Last week, Treasurer Josh Frydenberg signalled “record investments” in child care of more than $10 billion a year in the 2022 Budget.

Funding for child care was one of several government spending priorities flagged by the Treasurer to help alleviate growing cost-of-living pressures.

This will likely be welcomed by parents, with Australia’s child care some of the most expensive in the OECD.

The nation’s fees for early-childhood care and education are the fourth most expensive of developed nations.

According to advocacy group The Parenthood, out-of-pocket fees for early-childhood education and care absorb about a quarter of household income for an average-earning couple in Australia with two young children.

The cost of child care is so high that 2018 KPMG research found it was more expensive for many working mothers to work four or more days a week and pay for child care than it was to stay home to look after their children.

Amanda Roberts, founder and director of Equity Economics, said investing in child care was “a win-win policy for women, children, the workforce and the economy”.

She said investing in child care also played a role in the pandemic response.

“We have seen significant impacts on mental health and education, including for children," Roberts said.

“Prioritising early learning and support for families through improved childcare policies is something we can only hope to see more of in the forthcoming budget.”

What women’s advocacy groups would like to see in the 2022 Budget

The Parenthood’s pre-budget submission called for free, high-quality early-childhood education and care for all families.

“Even before the COVID pandemic hit and the economy contracted, half of Australian parents with children under five struggled with the cost of early-childhood education and care,” the submission stated.
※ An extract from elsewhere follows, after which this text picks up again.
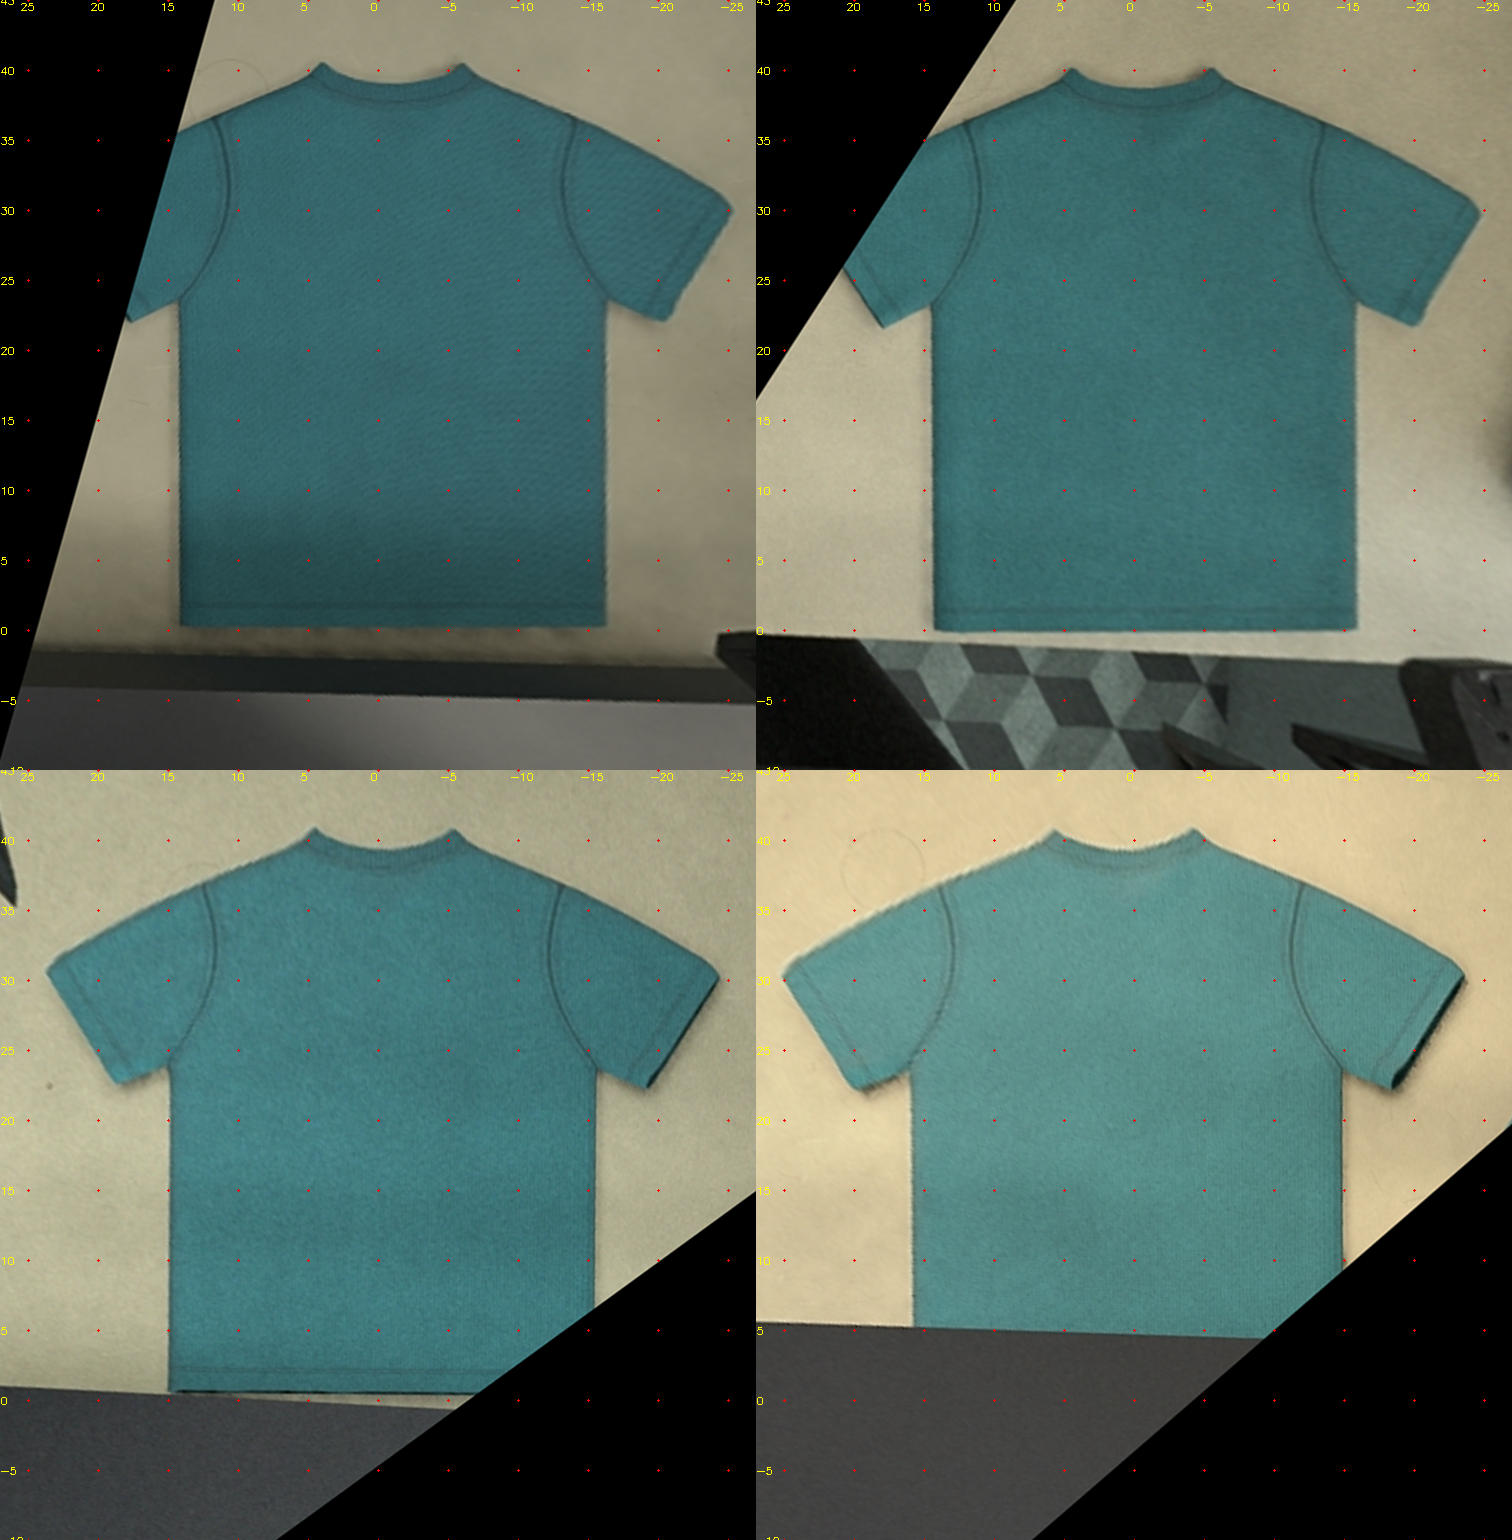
“In addition to boosting educational achievement, making quality ECEC accessible is a critical policy lever for increasing women’s workforce participation.”

The Equality Rights Alliance pre-budget submission called for the Government to build on the work of the 2021 Budget to increase the Child Care Subsidy to 95 per cent for low-income households (earning up to $80,000 per annum) and a flattened and simplified taper rate for the subsidy.

“Under this scheme, 60 per cent of families would pay less than $20 a day for child care,” the submission stated.

“ERA asks that the subsidy also apply to families with just one child.”

The ERA said these changes would cost $5 billion but deliver a boost to GDP of $11 billion a year.

“Therefore, for every dollar spent on subsidising child care, the government recoups more than double its investment through higher workforce participation,” the submission stated.

Childcare wins from last year

The 2021 Federal Budget made some progress towards more affordable child care.

The Government pledged to increase the Child Care Subsidy for families with two or more children aged five or under.

Starting from July, the subsidy will increase by up to 30 percentage points, taking the upper subsidy from 85 per cent to 95 per cent.

The annual subsidy cap of $10,560 was also removed.